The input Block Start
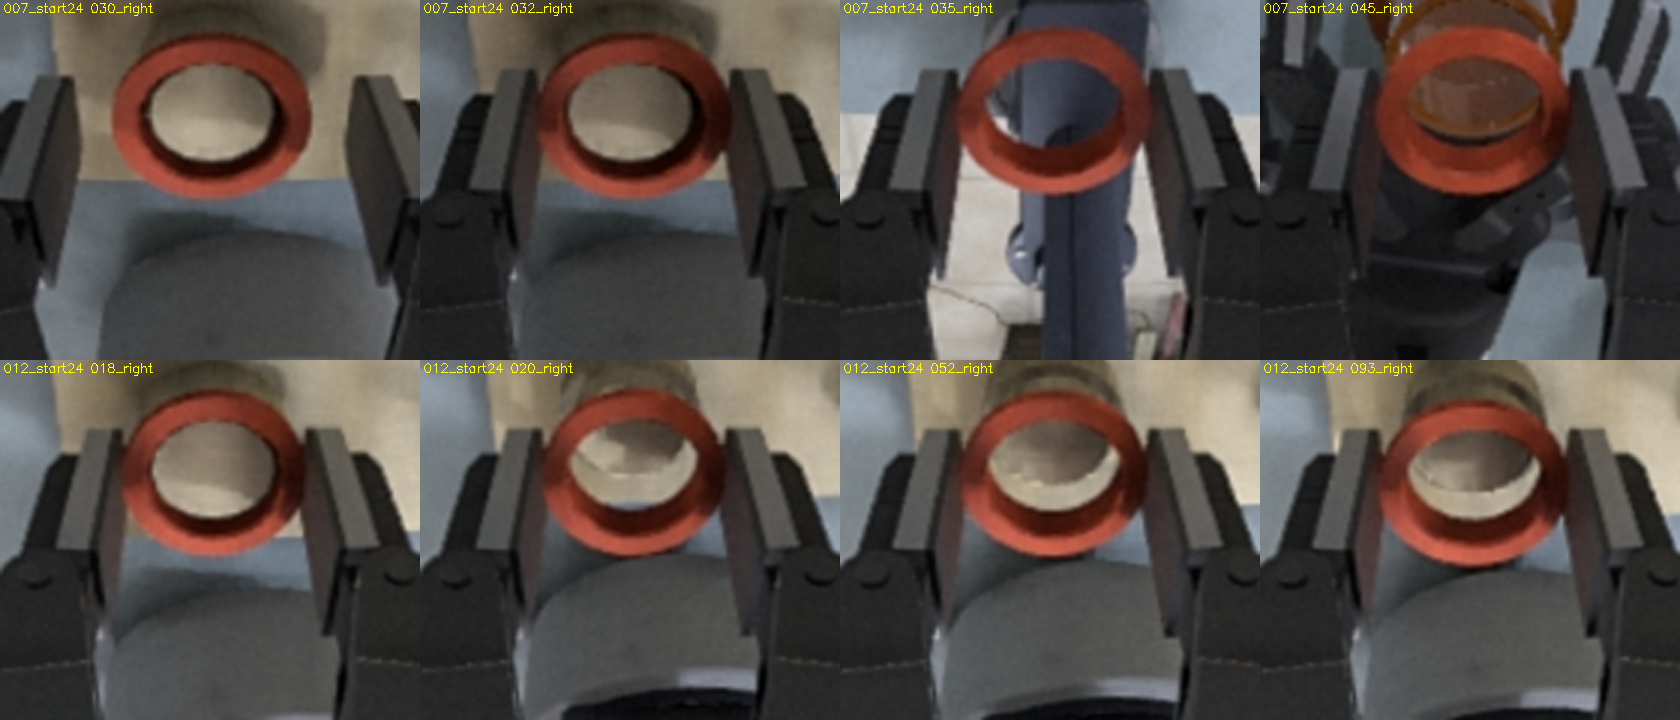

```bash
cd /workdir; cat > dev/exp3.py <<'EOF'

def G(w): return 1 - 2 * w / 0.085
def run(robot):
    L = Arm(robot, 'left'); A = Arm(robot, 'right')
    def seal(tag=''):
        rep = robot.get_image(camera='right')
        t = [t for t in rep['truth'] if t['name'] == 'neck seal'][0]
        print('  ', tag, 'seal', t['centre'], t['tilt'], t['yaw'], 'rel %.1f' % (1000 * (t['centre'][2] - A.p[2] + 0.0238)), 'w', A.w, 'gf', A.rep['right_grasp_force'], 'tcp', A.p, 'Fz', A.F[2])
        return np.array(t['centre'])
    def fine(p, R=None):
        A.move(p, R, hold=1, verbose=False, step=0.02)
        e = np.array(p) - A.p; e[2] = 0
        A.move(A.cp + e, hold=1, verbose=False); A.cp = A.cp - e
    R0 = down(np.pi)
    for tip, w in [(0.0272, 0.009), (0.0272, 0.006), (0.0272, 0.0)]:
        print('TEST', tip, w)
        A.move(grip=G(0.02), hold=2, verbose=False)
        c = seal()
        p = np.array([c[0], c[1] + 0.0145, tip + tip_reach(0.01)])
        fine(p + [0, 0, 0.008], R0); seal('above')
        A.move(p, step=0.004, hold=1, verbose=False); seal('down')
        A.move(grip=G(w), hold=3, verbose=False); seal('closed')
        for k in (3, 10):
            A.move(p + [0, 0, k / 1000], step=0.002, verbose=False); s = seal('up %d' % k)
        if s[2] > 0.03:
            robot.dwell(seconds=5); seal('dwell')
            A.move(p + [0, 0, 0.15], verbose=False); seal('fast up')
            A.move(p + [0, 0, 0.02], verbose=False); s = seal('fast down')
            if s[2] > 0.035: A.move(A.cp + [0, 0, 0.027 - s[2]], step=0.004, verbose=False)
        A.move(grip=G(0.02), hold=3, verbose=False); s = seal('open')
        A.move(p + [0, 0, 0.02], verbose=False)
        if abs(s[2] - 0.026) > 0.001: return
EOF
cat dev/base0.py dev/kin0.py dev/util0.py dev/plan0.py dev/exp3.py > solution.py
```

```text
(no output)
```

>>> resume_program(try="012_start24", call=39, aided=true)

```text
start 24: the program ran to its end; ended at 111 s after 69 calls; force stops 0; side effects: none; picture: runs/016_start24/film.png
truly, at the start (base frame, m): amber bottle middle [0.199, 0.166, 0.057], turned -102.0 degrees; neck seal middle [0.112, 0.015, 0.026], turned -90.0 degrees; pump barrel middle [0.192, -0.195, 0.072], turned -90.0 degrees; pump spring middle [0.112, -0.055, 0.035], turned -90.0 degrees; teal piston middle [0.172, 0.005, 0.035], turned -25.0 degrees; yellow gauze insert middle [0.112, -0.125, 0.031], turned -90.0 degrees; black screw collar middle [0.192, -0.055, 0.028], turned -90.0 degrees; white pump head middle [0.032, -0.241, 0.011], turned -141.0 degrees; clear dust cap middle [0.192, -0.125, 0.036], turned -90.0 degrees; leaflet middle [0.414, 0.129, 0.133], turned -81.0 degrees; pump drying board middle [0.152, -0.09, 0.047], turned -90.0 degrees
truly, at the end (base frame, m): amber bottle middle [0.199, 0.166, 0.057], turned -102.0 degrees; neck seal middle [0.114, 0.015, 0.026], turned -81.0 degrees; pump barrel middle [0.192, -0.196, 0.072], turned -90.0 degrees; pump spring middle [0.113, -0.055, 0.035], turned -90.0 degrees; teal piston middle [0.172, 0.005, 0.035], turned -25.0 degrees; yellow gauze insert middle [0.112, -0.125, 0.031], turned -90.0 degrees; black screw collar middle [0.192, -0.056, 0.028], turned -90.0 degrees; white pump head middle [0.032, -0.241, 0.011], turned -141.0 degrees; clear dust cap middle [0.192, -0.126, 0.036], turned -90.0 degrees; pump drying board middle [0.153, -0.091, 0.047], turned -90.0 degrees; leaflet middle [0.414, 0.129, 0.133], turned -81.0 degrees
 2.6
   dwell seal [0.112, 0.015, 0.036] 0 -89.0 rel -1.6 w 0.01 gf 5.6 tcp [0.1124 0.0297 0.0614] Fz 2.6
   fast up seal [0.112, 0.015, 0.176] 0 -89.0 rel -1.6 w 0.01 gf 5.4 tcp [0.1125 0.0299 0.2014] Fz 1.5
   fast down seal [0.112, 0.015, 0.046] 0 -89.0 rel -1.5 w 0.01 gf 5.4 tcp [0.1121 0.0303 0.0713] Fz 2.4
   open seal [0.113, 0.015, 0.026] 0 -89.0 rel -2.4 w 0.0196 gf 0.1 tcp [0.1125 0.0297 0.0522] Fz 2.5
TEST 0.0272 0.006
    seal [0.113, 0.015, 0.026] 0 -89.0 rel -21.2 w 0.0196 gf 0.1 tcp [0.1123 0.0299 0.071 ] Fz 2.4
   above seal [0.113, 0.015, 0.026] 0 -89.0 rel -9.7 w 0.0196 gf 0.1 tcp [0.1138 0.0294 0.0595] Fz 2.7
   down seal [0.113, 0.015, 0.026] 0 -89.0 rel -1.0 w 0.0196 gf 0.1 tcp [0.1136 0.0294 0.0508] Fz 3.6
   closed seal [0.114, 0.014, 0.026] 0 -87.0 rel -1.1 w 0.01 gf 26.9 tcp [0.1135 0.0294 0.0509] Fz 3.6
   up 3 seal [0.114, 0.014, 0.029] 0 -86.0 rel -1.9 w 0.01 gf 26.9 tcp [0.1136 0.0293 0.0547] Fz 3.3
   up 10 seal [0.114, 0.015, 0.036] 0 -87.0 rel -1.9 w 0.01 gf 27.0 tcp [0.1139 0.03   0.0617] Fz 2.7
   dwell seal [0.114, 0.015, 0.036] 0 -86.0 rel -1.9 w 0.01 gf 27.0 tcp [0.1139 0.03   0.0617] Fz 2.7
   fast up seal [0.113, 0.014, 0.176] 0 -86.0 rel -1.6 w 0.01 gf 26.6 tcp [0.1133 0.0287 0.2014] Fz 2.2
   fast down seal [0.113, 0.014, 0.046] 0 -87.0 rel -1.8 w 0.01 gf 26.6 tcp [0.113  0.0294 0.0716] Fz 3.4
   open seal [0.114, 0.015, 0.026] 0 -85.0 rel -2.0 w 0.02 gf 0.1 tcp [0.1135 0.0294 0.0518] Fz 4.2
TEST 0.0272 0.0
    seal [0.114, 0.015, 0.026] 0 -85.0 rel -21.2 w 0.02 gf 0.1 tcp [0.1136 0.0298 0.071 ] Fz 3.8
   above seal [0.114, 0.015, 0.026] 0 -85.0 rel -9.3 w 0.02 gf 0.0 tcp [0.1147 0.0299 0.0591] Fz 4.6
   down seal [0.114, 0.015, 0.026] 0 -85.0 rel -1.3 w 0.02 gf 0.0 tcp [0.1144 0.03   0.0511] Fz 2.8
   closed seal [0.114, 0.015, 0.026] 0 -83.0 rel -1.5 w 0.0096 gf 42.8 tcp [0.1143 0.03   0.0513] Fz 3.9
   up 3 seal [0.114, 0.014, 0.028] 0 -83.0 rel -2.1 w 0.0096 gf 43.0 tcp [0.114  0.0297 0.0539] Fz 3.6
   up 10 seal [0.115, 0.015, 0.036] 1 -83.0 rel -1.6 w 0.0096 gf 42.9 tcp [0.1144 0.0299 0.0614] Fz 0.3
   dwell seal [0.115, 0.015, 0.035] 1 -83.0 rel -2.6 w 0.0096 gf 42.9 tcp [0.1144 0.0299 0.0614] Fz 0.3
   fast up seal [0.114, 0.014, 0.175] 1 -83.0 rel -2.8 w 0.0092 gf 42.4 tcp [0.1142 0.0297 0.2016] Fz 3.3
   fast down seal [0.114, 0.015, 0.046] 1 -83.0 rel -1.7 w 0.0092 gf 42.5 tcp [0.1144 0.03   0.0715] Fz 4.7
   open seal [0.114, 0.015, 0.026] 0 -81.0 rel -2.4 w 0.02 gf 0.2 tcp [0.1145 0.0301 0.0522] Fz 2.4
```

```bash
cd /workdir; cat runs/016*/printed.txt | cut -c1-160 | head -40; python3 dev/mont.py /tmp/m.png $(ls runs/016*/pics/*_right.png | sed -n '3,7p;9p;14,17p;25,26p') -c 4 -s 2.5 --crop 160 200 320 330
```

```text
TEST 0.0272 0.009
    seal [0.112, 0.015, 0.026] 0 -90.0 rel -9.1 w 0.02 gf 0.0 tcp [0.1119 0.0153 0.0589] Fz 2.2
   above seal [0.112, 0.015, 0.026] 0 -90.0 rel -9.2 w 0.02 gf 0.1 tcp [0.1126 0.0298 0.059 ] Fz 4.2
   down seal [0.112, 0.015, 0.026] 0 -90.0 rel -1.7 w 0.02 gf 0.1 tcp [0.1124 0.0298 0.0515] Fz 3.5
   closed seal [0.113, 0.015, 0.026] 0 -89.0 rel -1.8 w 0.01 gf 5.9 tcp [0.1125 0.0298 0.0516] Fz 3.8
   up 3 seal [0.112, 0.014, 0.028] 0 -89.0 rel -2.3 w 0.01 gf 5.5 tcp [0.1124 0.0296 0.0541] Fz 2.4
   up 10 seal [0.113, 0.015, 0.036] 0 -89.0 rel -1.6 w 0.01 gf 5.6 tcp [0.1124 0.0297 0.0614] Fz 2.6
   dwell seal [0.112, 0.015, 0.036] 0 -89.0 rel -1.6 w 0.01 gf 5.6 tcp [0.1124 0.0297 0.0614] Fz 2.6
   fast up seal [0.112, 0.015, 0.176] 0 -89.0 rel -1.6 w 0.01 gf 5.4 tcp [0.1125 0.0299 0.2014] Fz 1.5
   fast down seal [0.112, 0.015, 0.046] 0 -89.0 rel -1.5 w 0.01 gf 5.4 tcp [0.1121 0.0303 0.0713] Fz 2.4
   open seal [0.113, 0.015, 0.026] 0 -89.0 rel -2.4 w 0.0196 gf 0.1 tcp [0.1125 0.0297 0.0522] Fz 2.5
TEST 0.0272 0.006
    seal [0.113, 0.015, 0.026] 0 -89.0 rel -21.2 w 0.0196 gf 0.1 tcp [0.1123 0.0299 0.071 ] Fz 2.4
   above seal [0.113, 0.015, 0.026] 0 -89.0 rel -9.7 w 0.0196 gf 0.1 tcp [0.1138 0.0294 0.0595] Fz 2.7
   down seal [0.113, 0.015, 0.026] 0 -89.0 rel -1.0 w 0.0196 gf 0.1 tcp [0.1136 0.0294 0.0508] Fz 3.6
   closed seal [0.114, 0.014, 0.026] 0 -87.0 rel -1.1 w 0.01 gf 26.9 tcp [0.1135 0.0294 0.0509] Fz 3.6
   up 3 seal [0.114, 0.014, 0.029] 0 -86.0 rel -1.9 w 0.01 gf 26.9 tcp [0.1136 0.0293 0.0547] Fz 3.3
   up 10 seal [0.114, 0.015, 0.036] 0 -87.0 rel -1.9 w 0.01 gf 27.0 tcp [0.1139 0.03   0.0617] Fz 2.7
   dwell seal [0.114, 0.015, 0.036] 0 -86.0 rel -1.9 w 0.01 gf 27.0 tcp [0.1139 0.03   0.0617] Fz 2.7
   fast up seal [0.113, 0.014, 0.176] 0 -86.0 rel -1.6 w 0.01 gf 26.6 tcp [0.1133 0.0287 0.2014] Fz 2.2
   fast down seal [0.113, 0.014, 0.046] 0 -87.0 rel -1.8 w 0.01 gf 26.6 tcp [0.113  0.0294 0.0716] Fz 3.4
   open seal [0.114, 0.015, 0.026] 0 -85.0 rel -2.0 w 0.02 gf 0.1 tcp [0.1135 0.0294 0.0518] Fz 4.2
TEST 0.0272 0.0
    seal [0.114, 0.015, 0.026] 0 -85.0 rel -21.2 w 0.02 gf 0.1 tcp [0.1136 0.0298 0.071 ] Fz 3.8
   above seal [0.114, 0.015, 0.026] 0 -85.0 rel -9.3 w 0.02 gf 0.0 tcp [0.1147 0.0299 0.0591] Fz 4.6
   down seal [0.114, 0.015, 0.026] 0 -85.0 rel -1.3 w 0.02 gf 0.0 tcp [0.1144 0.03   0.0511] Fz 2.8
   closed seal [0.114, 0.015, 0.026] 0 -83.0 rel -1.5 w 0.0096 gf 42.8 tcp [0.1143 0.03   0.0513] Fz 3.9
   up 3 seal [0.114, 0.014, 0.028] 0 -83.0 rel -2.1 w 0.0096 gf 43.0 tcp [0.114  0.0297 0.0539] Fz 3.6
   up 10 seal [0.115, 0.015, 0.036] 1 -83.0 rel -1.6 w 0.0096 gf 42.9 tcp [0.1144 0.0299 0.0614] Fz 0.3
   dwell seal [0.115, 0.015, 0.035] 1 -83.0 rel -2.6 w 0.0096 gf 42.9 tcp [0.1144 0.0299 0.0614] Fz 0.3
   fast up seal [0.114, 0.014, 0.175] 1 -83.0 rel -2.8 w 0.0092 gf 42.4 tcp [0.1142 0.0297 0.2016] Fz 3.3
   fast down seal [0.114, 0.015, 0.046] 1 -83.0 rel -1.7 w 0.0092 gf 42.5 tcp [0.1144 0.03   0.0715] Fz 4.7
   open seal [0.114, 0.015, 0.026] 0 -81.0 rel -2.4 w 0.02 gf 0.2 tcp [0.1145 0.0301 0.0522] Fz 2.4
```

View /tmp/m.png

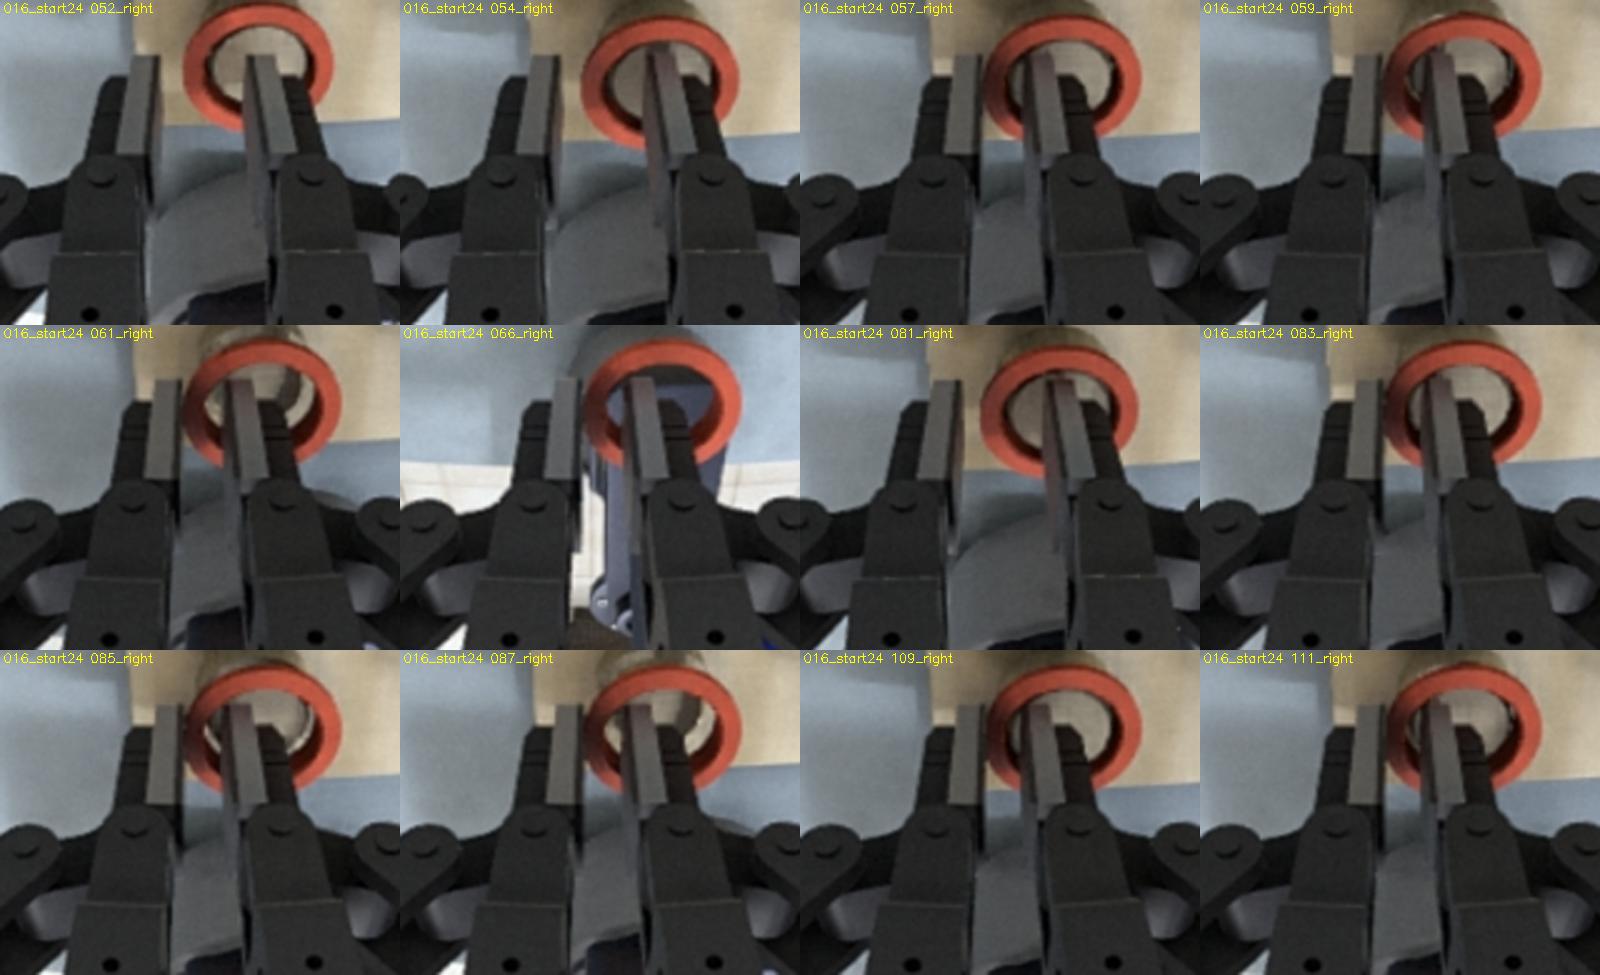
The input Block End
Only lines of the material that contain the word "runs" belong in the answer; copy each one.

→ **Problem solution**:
start 24: the program ran to its end; ended at 111 s after 69 calls; force stops 0; side effects: none; picture: runs/016_start24/film.png
cd /workdir; cat runs/016*/printed.txt | cut -c1-160 | head -40; python3 dev/mont.py /tmp/m.png $(ls runs/016*/pics/*_right.png | sed -n '3,7p;9p;14,17p;25,26p') -c 4 -s 2.5 --crop 160 200 320 330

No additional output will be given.